Another riveting post. It reads a bit like a mystery story, as you and your docs tried to determine what was really going on in your body. It doesn’t come through in the writing, but it must have been very frustrating and anxiety-provoking, getting to the bottom of things only gradually after multiple tests and procedures.
Yes, the contradictory info was puzzling and put us in limbo, yet also put us in the position of making decisions about treatment. I suppose many cancer patients feel the same way. Thanks for commenting, Judy.
Thanks for sharing this, Norma. My heart hurts reading it, knowing how hard it must have been. I’m encouraged by your steadfast faith in the face of suffering and loss.
Thank you, Laura. The only loss I feel so far is my voice, but the possibility of loss – yes, that’s hard. The only way I can face it is because God is with me.
Thank you for sharing your journey with us, Norma. I have been reading along since your first post about this odyssey. Love the photos of you with family!
Thanks for reading along, Diane. Glad you enjoyed the photos. I would post more recent ones if I had them, but I’m the picture-taker in the family. Fortunately, our kids grab one now and then.
Really appreciate your comments — and the photo with the family. It brings everything so much closer.
Your reading and commenting means a lot to me, Carolyn. I appreciate your encouragement.

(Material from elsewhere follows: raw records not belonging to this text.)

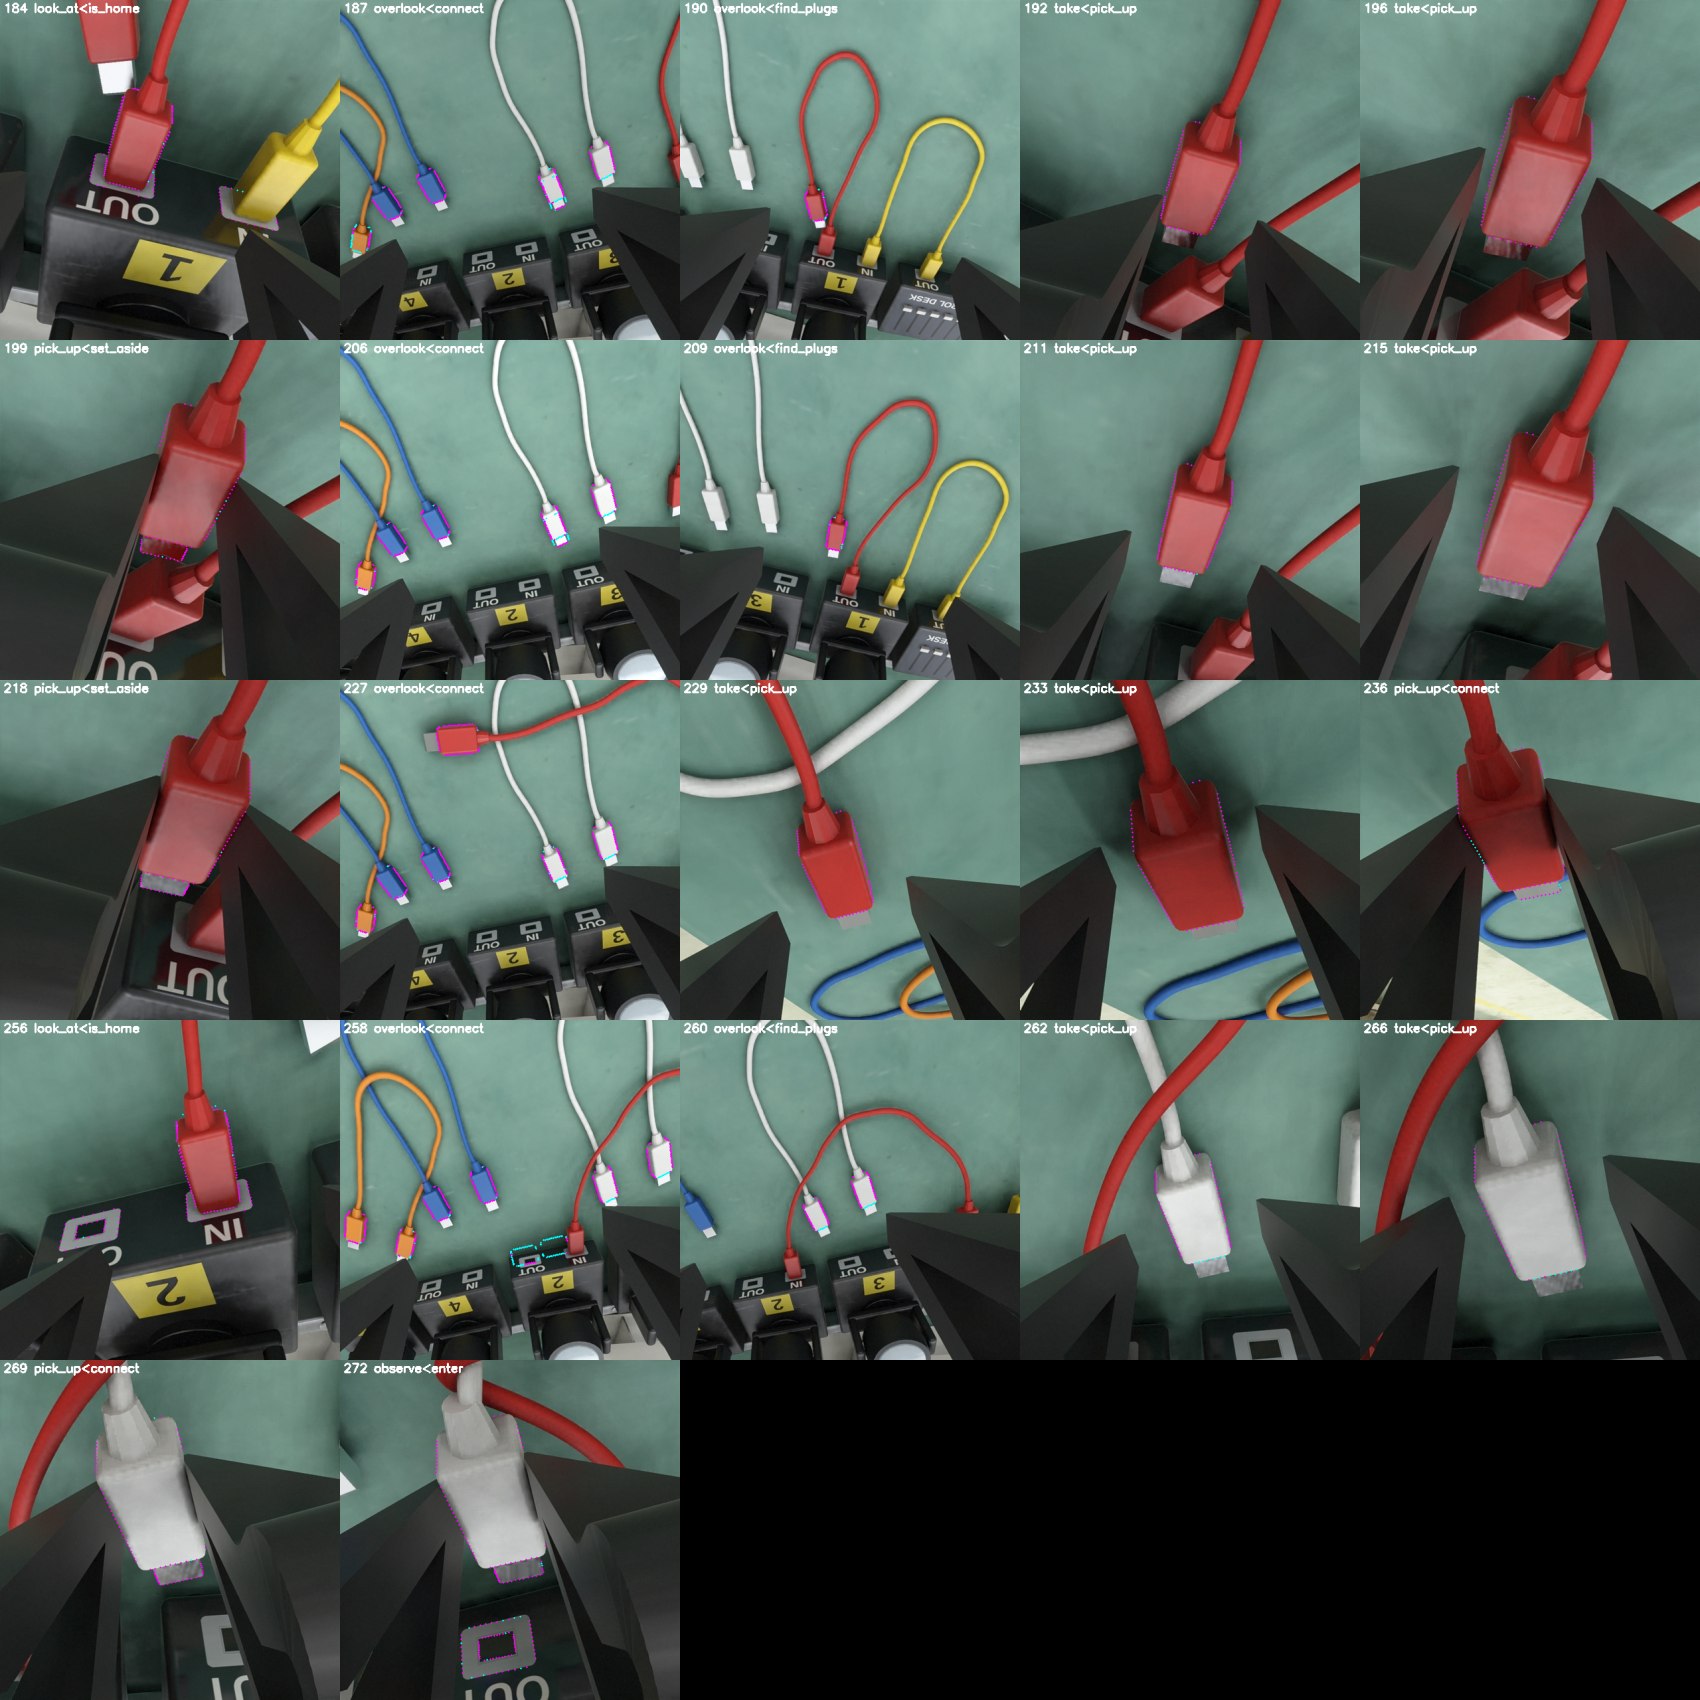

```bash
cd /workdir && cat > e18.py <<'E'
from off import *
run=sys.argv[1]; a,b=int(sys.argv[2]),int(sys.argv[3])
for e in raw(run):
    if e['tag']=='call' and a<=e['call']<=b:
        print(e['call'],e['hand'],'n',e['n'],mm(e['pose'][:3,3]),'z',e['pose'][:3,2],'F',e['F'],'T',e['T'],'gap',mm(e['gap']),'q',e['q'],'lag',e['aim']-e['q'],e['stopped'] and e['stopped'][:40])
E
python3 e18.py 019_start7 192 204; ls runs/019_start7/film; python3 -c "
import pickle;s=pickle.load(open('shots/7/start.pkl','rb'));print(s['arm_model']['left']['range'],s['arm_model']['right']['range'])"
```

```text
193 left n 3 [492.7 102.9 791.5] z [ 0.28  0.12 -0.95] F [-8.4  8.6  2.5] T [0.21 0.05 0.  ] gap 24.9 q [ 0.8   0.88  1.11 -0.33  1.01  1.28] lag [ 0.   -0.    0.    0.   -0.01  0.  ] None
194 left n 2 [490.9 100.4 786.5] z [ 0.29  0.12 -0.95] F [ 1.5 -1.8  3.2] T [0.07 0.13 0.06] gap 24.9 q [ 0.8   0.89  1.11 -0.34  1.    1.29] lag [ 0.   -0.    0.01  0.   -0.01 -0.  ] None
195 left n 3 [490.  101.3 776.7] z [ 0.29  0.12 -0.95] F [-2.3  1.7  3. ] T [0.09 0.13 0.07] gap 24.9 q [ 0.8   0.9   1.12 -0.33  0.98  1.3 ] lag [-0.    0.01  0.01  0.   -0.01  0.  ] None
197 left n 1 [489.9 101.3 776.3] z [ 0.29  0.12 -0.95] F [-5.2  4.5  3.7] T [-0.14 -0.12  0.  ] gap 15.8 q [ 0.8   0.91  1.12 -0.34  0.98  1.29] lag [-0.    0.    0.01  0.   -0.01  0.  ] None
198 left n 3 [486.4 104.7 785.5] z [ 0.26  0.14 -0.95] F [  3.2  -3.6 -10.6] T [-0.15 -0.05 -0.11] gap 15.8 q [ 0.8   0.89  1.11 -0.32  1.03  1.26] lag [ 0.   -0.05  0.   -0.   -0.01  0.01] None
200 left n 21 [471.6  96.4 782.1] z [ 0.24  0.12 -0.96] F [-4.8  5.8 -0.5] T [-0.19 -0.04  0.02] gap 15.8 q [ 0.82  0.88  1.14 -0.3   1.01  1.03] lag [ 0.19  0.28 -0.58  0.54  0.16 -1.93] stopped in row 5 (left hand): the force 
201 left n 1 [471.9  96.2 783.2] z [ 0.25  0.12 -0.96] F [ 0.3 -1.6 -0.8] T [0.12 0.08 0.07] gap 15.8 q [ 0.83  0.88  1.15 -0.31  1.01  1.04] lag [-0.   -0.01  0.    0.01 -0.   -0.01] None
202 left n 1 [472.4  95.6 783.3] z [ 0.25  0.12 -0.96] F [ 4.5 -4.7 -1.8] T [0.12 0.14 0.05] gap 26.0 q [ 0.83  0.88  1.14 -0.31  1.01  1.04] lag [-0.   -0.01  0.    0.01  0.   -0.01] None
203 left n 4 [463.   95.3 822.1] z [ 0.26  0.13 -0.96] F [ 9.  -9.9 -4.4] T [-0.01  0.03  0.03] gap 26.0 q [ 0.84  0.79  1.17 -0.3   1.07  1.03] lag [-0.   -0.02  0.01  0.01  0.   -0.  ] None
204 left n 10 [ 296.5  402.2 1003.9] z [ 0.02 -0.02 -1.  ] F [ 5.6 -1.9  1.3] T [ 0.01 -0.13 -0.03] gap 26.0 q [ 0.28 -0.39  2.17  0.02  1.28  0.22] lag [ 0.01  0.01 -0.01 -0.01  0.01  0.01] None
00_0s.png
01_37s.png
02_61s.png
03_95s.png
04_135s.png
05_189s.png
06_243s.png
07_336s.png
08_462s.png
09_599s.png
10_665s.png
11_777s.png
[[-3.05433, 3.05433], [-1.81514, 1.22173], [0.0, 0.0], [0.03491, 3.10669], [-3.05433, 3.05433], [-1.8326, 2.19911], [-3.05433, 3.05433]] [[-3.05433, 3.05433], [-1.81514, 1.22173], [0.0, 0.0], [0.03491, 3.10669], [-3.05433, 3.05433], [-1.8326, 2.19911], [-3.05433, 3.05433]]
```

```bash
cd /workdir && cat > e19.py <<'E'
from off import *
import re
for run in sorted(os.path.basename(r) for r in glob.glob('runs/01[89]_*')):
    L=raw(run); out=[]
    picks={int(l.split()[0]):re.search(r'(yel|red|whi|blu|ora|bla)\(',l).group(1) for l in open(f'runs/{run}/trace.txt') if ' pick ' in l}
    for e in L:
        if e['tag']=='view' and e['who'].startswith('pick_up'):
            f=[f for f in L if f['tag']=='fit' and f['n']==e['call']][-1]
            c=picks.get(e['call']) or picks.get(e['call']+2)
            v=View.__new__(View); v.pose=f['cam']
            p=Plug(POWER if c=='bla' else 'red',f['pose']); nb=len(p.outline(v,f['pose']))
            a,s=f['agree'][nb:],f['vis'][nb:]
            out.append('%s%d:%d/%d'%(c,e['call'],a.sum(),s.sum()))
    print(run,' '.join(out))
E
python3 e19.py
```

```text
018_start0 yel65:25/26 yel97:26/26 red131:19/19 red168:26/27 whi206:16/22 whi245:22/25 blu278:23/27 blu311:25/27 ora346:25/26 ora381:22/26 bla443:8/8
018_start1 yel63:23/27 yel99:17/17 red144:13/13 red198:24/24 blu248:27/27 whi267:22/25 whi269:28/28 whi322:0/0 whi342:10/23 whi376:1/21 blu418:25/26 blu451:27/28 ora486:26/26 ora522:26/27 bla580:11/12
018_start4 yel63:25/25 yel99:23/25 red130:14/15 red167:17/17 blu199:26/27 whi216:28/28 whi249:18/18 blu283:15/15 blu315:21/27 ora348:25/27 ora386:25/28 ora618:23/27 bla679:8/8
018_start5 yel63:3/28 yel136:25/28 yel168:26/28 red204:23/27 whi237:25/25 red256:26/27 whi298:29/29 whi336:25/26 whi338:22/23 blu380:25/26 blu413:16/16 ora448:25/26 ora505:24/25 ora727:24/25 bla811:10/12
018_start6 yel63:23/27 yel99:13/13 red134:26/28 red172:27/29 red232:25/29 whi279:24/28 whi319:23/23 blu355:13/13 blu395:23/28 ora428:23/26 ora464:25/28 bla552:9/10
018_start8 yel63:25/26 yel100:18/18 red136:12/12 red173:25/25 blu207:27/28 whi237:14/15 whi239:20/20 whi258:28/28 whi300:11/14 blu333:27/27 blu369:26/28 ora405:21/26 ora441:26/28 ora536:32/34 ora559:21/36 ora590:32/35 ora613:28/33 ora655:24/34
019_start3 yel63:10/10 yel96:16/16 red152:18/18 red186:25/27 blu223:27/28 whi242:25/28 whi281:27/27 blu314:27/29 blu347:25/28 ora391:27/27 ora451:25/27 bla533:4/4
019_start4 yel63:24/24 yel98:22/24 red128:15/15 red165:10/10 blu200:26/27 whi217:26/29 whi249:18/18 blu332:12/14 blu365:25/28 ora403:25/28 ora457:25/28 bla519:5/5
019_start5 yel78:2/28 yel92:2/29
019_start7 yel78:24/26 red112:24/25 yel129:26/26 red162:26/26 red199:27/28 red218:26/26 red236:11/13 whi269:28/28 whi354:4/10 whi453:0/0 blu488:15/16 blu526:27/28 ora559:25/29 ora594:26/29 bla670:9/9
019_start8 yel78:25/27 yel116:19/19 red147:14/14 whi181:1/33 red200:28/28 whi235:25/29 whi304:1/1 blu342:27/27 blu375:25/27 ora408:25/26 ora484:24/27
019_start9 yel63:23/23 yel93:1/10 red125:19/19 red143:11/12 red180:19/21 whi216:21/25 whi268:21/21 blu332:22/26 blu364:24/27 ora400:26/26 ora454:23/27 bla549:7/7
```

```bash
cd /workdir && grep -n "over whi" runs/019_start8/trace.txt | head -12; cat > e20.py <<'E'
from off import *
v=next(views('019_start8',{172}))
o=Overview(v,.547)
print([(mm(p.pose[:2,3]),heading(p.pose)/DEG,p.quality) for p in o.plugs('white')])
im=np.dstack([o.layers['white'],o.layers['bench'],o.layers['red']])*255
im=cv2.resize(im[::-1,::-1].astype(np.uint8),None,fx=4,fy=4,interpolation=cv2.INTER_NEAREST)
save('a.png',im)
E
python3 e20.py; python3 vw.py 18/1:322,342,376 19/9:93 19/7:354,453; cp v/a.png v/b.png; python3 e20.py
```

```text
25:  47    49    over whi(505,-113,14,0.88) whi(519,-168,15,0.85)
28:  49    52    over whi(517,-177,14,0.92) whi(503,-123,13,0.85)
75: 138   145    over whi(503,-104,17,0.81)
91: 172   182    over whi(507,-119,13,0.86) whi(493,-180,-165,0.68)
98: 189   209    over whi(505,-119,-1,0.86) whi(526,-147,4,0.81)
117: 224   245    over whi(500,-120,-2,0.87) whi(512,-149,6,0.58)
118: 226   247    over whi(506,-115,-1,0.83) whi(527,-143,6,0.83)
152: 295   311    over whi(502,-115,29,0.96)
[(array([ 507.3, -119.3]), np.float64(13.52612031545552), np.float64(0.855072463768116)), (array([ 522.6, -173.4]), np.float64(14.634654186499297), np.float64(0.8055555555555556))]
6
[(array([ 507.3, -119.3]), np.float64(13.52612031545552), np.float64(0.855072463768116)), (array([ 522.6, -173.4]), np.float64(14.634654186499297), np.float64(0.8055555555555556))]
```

Norma, Praise the Lord for your strength and belief in Our God, the Great Physician. How are you doing these days? We have prayed at Bible Study-and I think of you often throughout the day as I go about my day. Love to a Very wonderful Sister in Christ. It has been now adults and all their children and your grandchildren.
Your prayers – and the prayers of your Bible study members – are invaluable to me, Susan! Please give them a huge hug and thank you from me. May God bless you for lifting my spirits.